Have been making kits with bentonite over a number of years but have never seen anything like this tbh

and if it is the bentonite, why does it look so FURRY? ... LOL
Could you spell it all out for me?

Opened the kit, everything looked normal? Sanitizer used? You added what to primary in what order. when solids formed. Where is your SG at, is it fermenting?

Honestly it looks raisins in the bottom of the carboy. It should be murky with the yeast having just been added. I don't imagine you added your clearing agents? I just can't imagine what would make it clump, but weirder yet is the clearing.

As a side note you are on the warm side of the spectrum and there is no need for a brew belt this time of year. I doubt that is a contributing factor, just might affect flavor. I also agree that the carboy has nothing to do with this issue, but in the future using a bucket can remove variables. There aren't too many here that don't start fermentation in an open bucket and stir to incorporate oxygen. It just offers the yeast a healthy environment and the likelihood of better flavor.
 
Could you spell it all out for me?

Opened the kit, everything looked normal? Sanitizer used? You added what to primary in what order. when solids formed. Where is your SG at, is it fermenting?

Honestly it looks raisins in the bottom of the carboy. It should be murky with the yeast having just been added. I don't imagine you added your clearing agents? I just can't imagine what would make it clump, but weirder yet is the clearing.

As a side note you are on the warm side of the spectrum and there is no need for a brew belt this time of year. I doubt that is a contributing factor, just might affect flavor. I also agree that the carboy has nothing to do with this issue, but in the future using a bucket can remove variables. There aren't too many here that don't start fermentation in an open bucket and stir to incorporate oxygen. It just offers the yeast a healthy environment and the likelihood of better flavor.
Hiya! -- yes did everything in proper order -- bentonite with warm water - then juice bag -- then added the spring water... stirred it all up and threw yeast on top. within 2 hours that's what the must looked like -- very weird chunky fuzzy looking .... I've made many carboys of wine in this basement now (that's why the heat belt is on there - we have AC and a cold bsmt but I did loosen the belt and let it drop so it's not getting so warm altho that has never been a problem with my other kits here).... No I didn't add any clearing agents... it really is weird about how it did this as you said...

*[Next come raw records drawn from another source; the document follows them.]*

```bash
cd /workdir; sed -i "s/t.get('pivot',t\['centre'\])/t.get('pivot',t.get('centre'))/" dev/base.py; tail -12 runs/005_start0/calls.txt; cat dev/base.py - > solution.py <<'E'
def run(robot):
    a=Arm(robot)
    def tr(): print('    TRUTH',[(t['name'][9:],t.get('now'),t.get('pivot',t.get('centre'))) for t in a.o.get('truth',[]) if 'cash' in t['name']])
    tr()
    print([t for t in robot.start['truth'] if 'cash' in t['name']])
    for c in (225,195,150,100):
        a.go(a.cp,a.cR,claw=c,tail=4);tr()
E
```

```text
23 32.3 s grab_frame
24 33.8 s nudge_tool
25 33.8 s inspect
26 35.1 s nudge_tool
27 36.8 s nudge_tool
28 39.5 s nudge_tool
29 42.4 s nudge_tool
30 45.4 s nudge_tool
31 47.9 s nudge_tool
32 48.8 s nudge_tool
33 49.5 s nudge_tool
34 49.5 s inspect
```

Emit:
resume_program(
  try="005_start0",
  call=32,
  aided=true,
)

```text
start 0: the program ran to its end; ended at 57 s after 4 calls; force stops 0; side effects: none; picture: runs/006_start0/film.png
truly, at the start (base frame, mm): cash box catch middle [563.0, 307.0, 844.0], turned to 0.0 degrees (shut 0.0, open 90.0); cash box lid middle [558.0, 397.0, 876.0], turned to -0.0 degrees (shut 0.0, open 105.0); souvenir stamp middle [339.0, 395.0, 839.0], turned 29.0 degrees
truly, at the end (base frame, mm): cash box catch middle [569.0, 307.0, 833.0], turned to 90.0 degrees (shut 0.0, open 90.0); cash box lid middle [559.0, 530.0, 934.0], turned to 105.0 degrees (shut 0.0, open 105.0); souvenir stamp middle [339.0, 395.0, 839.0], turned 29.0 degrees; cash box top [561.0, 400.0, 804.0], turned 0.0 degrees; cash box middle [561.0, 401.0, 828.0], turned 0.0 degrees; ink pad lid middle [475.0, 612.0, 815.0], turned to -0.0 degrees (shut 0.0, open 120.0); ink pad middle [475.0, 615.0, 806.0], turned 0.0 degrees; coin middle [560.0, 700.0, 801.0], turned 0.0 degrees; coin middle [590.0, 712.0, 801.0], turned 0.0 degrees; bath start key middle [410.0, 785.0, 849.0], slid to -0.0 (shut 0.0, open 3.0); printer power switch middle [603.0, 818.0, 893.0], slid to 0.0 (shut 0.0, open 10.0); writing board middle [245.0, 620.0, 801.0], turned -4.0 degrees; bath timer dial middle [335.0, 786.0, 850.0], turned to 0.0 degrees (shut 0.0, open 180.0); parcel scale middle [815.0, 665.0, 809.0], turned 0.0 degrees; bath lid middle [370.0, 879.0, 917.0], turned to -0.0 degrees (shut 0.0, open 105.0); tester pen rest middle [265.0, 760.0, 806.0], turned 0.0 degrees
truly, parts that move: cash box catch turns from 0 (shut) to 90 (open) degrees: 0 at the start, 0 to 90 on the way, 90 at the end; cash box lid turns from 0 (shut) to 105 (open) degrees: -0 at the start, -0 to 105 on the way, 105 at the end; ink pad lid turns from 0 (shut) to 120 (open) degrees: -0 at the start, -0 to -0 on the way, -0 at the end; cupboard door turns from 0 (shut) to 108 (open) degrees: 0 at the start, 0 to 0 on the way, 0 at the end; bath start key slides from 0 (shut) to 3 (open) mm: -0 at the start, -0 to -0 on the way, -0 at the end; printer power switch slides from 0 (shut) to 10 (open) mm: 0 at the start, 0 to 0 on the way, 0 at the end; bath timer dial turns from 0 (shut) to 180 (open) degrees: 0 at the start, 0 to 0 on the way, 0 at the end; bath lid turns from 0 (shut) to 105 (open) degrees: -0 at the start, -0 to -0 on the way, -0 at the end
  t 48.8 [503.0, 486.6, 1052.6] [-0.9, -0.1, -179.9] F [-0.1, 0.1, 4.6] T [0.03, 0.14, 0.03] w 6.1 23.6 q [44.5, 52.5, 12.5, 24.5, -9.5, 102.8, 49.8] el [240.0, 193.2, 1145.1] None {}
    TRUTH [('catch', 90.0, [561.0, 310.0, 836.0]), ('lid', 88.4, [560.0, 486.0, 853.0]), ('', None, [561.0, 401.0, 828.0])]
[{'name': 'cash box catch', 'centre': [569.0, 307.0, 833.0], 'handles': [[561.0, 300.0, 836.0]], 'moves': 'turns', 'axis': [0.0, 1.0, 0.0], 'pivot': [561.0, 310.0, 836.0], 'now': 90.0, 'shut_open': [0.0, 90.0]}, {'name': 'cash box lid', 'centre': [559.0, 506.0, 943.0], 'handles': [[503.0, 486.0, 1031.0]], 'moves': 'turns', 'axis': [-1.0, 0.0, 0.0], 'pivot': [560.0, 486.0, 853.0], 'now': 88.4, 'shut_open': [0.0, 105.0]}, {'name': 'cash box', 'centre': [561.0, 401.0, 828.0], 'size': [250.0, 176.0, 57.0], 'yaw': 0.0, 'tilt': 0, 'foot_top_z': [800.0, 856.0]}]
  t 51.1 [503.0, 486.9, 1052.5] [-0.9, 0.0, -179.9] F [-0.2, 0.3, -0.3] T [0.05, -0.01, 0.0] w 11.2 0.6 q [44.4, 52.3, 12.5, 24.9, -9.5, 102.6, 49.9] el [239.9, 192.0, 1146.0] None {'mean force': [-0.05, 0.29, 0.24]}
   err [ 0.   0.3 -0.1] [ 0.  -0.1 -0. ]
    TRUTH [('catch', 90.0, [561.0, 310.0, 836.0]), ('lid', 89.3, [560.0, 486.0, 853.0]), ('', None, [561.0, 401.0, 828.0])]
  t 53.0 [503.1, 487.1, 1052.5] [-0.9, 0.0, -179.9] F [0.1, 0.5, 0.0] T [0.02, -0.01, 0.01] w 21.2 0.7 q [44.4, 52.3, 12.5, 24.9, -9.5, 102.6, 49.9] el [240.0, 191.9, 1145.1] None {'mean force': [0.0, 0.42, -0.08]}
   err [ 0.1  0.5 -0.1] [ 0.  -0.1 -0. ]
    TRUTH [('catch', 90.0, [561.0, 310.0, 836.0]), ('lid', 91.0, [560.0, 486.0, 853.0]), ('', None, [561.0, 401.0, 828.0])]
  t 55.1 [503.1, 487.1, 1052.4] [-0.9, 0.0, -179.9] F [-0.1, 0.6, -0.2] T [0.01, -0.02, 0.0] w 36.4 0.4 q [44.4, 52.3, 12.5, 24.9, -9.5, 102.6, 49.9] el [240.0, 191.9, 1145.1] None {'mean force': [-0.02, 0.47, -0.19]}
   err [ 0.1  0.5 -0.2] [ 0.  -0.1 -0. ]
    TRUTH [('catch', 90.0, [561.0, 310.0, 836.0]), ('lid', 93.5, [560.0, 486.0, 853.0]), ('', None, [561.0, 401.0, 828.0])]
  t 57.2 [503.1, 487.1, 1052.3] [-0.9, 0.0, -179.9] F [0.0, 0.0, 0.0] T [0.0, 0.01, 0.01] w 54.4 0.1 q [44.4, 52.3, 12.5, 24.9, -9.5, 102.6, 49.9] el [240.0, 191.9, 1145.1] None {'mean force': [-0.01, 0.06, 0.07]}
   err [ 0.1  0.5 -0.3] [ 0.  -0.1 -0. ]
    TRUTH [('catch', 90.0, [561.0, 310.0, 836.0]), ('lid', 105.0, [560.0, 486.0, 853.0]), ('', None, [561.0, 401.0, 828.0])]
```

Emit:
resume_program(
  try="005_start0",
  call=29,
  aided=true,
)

So after day 2 of trying to stir it all up to get it going, I put some yeast nutrient and then some super-yeast on the top and VOILA! - This morning the must looks normal -- murky with lots of fermentation action.... I will have to wait until end of production to see if this is going to taste alright or if it's full of some kinda wild yeast or fungus!!?? I sanitize everything.. yes.. just weird.. *scratches head
 
So another yeast with added nutrient is chugging along just fine... Sorry, no help here, I don't have a clue!

It's the clumping that has me stumped. Doing nothing would make sense, dead yeast. Clumping and dropping out of suspension? WTF? If you have another carboy I would probably rack off the funky bits, but that's all I've got.
 
So another yeast with added nutrient is chugging along just fine... Sorry, no help here, I don't have a clue!

It's the clumping that has me stumped. Doing nothing would make sense, dead yeast. Clumping and dropping out of suspension? WTF? If you have another carboy I would probably rack off the funky bits, but that's all I've got.
yeah it's bizarre! -- Can't really rack it off b/c I stirred it all up after adding the yeast nutrient and then added the super-yeast ... so now it all seems to be mixed together again (no longer clear) .. nice cloudy must ..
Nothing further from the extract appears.